Les principaux thèmes abordés portent sur la gouvernance et le leadership stratégique, les cadres de responsabilité juridique et éthique, la gouvernance des données et l’interopérabilité, la préparation des personnels de santé ainsi que les investissements responsables dans l’IA. Une attention particulière est accordée à l’équité, afin que l’IA appliquée à la santé contribue à réduire les écarts entre les systèmes de santé disposant de ressources importantes et ceux dont les ressources sont limitées, plutôt qu’à les creuser.
« L’IA générative est déjà présente dans les salles de classe et dans la poche des patients, que cela nous plaise ou non », a ajouté le Dr Kluge. « Avant même de consulter un médecin, de nombreuses personnes interrogent des agents conversationnels sur leurs symptômes.
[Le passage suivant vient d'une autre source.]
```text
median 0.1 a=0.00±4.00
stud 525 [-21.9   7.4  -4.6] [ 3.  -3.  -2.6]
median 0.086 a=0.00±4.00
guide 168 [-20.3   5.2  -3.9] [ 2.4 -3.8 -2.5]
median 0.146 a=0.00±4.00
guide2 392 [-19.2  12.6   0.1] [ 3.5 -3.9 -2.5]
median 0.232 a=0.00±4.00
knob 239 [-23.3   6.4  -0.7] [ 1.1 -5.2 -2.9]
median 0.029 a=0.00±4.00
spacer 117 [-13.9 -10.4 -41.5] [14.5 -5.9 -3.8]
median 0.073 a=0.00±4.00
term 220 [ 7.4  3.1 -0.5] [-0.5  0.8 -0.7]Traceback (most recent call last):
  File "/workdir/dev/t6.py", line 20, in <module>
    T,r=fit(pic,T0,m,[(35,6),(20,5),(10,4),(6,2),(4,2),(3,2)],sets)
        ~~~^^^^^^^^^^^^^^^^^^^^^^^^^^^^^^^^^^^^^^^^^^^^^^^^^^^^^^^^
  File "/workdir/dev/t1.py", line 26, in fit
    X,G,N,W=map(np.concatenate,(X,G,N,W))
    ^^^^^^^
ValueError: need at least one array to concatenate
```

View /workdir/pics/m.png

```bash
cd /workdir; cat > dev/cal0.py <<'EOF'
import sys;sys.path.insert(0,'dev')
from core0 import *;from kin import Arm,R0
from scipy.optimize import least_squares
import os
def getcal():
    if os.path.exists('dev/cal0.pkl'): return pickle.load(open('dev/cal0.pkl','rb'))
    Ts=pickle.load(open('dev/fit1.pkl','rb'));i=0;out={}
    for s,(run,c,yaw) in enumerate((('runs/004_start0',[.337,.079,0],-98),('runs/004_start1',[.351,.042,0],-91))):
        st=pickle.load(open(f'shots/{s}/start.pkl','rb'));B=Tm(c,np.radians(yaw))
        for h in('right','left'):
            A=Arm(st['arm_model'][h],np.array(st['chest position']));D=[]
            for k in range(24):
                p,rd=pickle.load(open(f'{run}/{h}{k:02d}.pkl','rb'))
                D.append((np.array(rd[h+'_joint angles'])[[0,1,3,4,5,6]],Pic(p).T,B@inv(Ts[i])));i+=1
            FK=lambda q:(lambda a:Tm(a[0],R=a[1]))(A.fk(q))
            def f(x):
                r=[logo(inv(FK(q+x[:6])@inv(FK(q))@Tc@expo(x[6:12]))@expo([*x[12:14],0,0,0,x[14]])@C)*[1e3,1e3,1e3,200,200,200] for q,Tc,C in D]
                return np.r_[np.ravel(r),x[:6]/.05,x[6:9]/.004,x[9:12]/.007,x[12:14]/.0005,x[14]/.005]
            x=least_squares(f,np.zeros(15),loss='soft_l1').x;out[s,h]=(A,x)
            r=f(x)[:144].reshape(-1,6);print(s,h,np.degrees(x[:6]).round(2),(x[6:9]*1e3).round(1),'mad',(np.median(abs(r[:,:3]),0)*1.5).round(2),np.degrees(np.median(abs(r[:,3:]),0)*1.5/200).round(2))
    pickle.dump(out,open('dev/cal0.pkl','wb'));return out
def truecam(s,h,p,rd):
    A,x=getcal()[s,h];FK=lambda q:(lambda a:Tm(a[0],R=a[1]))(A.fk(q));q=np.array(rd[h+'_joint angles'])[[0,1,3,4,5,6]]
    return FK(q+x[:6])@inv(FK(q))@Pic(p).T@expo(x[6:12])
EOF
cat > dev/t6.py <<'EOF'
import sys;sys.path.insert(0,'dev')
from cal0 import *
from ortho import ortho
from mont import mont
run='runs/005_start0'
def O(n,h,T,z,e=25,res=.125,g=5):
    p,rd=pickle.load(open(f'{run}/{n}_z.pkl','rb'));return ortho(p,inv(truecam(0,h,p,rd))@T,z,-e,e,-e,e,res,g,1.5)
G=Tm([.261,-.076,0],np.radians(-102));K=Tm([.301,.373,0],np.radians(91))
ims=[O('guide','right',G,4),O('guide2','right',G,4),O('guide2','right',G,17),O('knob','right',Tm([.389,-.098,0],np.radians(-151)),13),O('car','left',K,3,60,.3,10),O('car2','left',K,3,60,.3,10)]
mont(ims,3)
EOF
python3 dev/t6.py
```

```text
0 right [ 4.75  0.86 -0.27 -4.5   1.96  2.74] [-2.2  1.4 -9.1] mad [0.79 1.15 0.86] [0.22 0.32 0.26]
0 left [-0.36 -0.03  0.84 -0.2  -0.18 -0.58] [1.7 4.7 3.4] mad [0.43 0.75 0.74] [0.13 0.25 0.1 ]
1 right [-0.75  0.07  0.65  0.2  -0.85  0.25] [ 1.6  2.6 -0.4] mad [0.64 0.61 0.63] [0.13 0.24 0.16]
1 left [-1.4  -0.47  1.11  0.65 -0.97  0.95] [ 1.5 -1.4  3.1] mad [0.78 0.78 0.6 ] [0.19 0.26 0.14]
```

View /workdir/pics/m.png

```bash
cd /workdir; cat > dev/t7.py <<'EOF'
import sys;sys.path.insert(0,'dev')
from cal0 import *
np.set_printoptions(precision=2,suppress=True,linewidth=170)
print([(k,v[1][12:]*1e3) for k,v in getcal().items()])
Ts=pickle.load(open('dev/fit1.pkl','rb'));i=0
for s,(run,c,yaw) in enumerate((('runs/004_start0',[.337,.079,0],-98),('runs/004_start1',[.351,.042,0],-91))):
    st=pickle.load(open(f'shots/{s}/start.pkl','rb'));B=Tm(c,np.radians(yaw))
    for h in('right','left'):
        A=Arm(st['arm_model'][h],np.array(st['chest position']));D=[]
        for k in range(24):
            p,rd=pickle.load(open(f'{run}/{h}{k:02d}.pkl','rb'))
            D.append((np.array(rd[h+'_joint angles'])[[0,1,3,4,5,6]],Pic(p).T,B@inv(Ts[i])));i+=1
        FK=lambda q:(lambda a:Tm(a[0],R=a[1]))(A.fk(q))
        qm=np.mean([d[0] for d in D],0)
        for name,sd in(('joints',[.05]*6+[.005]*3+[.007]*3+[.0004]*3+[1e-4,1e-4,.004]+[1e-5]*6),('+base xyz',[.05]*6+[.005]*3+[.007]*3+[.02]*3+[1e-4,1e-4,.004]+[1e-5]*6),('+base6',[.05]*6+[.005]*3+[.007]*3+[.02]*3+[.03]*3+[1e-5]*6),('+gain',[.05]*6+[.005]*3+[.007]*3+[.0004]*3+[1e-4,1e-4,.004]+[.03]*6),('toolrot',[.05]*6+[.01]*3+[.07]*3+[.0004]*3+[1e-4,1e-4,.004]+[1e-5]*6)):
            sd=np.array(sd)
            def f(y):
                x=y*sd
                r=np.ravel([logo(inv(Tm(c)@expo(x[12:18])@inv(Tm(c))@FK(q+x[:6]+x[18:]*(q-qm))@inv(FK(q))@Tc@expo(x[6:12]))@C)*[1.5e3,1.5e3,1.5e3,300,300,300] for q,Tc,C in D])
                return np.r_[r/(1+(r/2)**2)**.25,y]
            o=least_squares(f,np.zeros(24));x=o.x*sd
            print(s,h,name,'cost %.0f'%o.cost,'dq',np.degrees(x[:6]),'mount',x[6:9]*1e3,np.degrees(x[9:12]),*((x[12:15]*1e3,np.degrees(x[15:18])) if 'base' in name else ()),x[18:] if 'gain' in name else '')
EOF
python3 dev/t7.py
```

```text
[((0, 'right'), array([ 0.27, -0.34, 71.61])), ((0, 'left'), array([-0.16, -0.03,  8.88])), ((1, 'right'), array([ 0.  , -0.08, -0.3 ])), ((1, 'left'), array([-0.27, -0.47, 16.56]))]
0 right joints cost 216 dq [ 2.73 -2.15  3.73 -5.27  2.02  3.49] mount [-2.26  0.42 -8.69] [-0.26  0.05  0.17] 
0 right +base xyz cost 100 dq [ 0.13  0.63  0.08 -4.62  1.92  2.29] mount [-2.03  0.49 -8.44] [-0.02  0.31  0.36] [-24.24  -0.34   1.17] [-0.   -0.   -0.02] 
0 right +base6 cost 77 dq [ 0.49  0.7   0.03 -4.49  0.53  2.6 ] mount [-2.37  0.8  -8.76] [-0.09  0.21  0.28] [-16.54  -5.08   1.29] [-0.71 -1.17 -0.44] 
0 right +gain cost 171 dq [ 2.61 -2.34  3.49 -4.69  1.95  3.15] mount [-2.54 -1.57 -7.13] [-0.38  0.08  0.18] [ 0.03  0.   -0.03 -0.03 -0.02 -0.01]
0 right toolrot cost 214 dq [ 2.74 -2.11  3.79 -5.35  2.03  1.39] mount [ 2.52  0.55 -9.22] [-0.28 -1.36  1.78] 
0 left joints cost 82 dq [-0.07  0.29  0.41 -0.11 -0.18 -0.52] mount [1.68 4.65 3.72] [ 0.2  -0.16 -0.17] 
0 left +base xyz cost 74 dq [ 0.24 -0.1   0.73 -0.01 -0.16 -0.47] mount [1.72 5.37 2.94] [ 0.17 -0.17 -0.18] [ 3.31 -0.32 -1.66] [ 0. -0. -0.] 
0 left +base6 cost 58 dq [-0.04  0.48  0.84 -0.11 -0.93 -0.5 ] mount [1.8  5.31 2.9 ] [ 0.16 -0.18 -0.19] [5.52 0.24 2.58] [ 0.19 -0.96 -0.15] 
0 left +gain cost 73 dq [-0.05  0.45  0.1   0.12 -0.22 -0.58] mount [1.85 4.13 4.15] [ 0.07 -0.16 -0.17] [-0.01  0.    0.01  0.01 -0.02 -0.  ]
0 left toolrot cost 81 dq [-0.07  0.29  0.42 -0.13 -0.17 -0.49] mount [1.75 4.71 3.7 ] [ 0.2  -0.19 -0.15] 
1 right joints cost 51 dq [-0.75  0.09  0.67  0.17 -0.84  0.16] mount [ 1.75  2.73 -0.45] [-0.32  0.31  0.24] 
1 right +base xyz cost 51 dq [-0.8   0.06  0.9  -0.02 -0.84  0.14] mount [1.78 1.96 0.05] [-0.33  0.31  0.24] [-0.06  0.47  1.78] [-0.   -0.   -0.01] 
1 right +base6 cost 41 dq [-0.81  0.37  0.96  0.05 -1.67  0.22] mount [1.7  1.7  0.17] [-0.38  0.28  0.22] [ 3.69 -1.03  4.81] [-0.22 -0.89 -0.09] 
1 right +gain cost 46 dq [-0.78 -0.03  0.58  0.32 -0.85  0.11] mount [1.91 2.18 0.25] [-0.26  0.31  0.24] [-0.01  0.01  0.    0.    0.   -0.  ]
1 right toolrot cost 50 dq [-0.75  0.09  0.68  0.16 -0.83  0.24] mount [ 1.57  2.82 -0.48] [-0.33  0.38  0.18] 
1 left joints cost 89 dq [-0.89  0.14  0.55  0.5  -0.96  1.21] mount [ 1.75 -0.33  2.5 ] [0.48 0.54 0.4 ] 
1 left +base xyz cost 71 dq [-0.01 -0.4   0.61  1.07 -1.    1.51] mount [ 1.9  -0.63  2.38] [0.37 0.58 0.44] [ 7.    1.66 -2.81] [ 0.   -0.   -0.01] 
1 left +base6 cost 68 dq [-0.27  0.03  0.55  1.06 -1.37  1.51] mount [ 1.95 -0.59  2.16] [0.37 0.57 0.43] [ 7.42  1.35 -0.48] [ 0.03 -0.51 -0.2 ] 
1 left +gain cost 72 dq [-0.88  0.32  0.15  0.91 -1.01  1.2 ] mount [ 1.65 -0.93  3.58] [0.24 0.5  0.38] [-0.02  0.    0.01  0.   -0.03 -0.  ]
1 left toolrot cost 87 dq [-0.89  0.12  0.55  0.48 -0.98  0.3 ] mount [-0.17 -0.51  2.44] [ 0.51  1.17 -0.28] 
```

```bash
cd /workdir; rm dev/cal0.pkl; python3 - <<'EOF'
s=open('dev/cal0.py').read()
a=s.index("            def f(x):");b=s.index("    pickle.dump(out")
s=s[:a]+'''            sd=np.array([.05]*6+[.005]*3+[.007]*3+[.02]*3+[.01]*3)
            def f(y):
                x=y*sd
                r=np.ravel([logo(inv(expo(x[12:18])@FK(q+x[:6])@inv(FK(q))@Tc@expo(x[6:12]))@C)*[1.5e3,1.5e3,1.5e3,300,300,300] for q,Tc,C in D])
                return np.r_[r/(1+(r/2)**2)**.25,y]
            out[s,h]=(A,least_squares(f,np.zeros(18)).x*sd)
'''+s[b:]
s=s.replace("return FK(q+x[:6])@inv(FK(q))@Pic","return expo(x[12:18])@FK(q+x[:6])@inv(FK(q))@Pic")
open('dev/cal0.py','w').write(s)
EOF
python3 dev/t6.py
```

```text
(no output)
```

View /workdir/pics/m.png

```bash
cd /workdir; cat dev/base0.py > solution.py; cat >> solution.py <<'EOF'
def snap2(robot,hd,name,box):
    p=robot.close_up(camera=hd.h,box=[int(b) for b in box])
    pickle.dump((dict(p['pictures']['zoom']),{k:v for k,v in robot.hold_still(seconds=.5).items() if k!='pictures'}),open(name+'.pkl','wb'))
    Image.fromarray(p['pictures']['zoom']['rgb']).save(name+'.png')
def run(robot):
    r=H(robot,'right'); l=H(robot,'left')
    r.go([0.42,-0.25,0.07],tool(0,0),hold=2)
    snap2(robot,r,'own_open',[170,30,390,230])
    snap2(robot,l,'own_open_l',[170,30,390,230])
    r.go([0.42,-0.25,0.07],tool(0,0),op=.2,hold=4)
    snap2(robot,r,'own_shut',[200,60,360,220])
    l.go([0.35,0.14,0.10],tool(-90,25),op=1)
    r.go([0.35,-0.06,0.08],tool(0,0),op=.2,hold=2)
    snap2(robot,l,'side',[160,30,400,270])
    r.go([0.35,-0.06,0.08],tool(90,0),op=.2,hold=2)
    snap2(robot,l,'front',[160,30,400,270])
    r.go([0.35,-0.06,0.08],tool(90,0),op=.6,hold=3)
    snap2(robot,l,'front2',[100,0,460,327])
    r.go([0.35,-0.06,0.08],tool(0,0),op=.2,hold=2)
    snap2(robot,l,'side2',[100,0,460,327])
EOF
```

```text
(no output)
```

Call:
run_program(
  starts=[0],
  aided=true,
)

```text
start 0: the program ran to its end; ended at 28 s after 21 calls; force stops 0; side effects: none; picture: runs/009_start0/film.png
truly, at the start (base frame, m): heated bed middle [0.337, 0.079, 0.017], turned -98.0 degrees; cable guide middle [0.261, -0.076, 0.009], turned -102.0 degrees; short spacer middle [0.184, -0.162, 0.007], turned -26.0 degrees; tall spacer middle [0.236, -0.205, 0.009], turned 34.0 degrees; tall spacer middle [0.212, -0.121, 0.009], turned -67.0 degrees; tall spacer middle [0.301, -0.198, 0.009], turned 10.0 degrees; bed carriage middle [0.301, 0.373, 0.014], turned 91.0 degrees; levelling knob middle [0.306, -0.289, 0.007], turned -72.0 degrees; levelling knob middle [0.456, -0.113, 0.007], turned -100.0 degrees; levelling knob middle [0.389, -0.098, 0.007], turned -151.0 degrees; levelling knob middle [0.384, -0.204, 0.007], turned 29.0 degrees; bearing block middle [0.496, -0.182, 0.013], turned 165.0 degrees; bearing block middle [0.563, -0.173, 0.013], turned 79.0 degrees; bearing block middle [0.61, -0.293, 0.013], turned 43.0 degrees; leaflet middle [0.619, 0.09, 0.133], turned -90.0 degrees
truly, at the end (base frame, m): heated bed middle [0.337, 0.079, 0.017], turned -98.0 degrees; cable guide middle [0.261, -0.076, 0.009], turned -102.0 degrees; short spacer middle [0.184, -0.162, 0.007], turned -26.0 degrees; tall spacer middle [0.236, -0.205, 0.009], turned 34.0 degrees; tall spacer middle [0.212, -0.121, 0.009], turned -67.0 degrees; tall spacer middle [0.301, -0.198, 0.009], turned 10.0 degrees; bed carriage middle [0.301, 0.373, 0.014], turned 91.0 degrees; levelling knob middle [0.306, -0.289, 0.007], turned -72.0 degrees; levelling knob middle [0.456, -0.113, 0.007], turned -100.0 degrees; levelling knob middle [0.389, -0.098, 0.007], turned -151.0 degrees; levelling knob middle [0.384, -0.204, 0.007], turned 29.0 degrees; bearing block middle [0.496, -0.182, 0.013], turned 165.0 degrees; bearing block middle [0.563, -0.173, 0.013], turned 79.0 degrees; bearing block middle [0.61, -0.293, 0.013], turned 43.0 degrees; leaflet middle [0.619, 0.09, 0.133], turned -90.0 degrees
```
C’est pourquoi il est urgent d’agir. Réglementer l’IA dans le domaine de la santé est complexe. Mais ne pas la réglementer l’est davantage encore, au prix de préjudices pour les patients, d’une perte de confiance et d’un creusement des inégalités. »
L’OMS/Europe continuera de plaider en faveur d’une réglementation qui ne soit pas considérée comme une option, mais comme une nécessité, à mesure que l’intelligence artificielle s’intègre à la prestation des soins.